I was deeply affected by this insight, and I feel its impact in my own experience of evangelicalism.

For example, were it not for the work of N.T. Wright on eschatology (See Surprised by Hope), I would be approaching a point of despair with the evangelical “eternal praise and worship concert” view of the afterlife. Wright’s recovery of the doctrine of the resurrection and the connection of this world with the new world to come has been a sanity saver and a faith expander.

As I listen to evangelicals discuss the significance of the church, I can sense the exact process Bouyer described. More and more churches are now nothing but music and Bible teaching. Discussions of other forms of the church that embody community, encourage incarnational ministry or embrace servanthood are under deep suspicion among the heirs of Calvin. Why? Because the glory of God is at stake, the Bible is not being given enough emphasis and there are too many dangers in these human-level activities.

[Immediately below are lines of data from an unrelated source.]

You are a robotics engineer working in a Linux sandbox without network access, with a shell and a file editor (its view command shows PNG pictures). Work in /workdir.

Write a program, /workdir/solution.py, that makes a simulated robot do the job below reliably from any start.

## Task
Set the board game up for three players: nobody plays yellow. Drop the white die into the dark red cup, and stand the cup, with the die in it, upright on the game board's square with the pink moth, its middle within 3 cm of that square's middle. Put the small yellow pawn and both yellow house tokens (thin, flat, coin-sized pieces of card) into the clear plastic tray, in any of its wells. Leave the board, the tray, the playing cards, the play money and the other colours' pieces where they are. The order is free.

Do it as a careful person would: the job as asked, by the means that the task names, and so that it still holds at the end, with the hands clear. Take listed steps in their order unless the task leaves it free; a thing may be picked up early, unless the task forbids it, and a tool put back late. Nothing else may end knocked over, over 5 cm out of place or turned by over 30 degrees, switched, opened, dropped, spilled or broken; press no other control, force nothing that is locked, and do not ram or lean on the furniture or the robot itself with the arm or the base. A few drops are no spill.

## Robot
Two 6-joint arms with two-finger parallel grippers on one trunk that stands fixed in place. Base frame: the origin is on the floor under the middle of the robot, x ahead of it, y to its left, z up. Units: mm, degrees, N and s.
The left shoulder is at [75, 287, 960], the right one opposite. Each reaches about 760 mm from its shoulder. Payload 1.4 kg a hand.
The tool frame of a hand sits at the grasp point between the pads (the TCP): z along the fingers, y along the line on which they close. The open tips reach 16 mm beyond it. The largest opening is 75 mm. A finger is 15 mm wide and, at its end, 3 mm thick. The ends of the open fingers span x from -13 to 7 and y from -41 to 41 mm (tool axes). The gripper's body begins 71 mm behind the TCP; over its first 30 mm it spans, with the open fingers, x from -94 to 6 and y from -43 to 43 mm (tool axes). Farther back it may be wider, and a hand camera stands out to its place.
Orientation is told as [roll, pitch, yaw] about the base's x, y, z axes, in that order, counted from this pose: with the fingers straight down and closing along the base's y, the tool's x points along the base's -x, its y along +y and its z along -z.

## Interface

Many Evangelicals see a frightening and dark world. They are suspicious of art, music, literature and the imagination. Books are dangerous. Culture- be it high or low- is of little value. Those evangelicals who are not of that mindset know full well what the arguments are: How is this serving the glory of God? What is the value of this activity as compared to theology or worship? What is any of this when compared to God?

The reformed doctrines of depravity and corruption are applied to everything, and the only answer is God. But can the world of being human gain and keep its significance in and through the glory of God, or must it give way to the glory of God? That discussion seems to be going on in many different ways and places, with varying levels of helpfulness.

I am sad to say this, but there is a point at which the relentless God-centeredness of some believers makes them into the adversaries and almost the enemies of much that is good in human life. They become the enemies of normal, especially in the lives of young people, creative people and people who feel that life in this world is good and shouldn’t be devalued by religion. My recent experiences regarding the rosary at solamom.net are a perfect example. Soli deo gloria was the only reason anyone can have for anything at all, and that is not to GIVE significance, freedom, liberty and beauty, but to question the purpose for anything other than the constant study of God, God and more God.

Christianity bears a weight in this area, and not all forms of it have handled that challenge equally well. Bouyer would have some questions from me about celibacy and many other aspects of Catholic practice (especially the marriage of Joseph and Mary,) but I get his point.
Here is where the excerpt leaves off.